Hosting of inconsistent workloads in Azure

In our company we have a lot of algorithms which need to process large datasets. The time to run these algorithms differs from a few minutes to hours. They also need to be run ad-hoc from multiple times in a week to once a month. We would like to trigger these algorithms with an event such as a file upload in Azure blob storage or and API call.
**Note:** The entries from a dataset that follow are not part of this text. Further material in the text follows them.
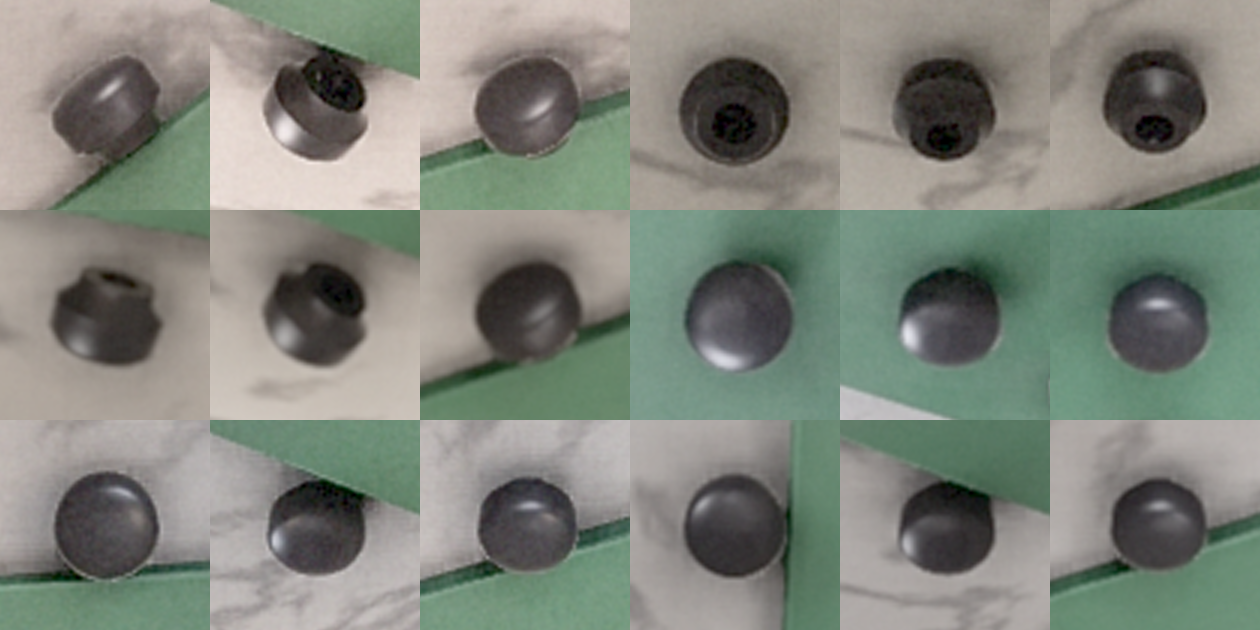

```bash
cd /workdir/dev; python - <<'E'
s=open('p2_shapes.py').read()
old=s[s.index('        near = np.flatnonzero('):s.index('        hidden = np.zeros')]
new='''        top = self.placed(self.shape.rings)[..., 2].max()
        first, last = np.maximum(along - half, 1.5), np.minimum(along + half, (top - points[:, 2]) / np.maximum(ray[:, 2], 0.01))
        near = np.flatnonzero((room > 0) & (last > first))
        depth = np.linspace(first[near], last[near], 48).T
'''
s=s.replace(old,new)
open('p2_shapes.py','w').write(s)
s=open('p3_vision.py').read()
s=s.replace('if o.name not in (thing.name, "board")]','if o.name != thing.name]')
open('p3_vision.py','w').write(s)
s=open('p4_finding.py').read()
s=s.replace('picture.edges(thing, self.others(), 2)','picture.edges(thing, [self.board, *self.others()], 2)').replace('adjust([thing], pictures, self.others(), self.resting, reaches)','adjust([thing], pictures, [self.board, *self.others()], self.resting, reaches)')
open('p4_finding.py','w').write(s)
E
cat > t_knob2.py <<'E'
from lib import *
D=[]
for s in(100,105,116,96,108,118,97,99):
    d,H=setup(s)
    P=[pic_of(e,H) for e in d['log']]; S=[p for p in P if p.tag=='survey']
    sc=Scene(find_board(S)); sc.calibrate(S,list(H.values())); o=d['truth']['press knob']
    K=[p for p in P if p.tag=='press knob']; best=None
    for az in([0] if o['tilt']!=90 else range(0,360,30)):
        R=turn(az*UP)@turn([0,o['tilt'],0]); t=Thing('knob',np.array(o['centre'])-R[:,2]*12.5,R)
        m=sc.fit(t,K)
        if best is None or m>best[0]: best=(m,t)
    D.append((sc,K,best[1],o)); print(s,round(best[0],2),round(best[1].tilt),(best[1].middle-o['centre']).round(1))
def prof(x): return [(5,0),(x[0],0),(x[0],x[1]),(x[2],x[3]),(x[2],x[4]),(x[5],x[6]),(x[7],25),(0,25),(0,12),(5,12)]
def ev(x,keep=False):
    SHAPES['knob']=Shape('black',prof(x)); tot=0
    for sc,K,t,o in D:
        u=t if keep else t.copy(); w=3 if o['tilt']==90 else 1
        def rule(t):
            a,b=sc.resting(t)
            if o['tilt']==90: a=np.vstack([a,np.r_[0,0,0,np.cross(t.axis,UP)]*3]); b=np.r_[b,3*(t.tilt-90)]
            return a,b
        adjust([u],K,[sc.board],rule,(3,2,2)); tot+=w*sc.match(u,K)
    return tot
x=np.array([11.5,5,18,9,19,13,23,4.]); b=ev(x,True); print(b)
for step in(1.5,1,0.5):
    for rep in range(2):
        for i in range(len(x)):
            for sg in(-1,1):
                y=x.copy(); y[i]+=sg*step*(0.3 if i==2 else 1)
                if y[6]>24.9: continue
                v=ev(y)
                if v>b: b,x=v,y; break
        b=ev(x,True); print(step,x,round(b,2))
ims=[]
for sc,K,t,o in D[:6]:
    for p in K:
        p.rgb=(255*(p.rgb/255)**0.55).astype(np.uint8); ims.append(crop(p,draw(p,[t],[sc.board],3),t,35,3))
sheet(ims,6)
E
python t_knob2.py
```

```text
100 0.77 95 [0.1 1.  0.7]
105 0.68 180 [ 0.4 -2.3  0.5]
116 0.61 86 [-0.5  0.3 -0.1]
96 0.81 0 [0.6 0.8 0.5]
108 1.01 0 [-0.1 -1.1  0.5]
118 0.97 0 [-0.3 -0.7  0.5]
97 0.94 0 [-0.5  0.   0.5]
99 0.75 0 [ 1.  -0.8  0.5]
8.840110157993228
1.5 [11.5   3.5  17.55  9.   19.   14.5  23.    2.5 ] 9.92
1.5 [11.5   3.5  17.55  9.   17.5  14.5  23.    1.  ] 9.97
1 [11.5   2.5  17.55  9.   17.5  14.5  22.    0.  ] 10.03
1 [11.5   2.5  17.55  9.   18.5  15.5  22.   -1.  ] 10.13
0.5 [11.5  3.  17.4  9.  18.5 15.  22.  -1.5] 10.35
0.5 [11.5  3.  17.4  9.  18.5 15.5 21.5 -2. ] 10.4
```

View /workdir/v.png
To solve this I started looking into queued processing of tasks in Azure. At first I thought that Azure functions might be a good solution, because it’s pay as you use. The problem with this is that they are not meant for long running operations. Thus I started looking elsewhere. I found two pretty good alternatives namely Azure WebJobs or Jobs in Azure Kubernetes Services. The problem with both of them is that they still need an active server even though nothing is running on them. This could be quite expensive for tasks that only need to be run once a month.

My question is thus: does there exist a solution in Azure for hosting long running jobs without needing a dedicated server running 24-7?


Separate the job submission component from the workers that process them. Perhaps the submit is implemented as with Azure Functions and Queues, uploading the inputs to storage somewhere and making a pointer to that. Part of the function is to scale the workers up from zero, perhaps via VM Scale Sets.

May be some development work, if not using an existing job scheduling system.

Or, spend the cost of running Kubernetes all the time. Yes, AKS requires running at least one node. May be worthwhile, especially if it also runs other container applications.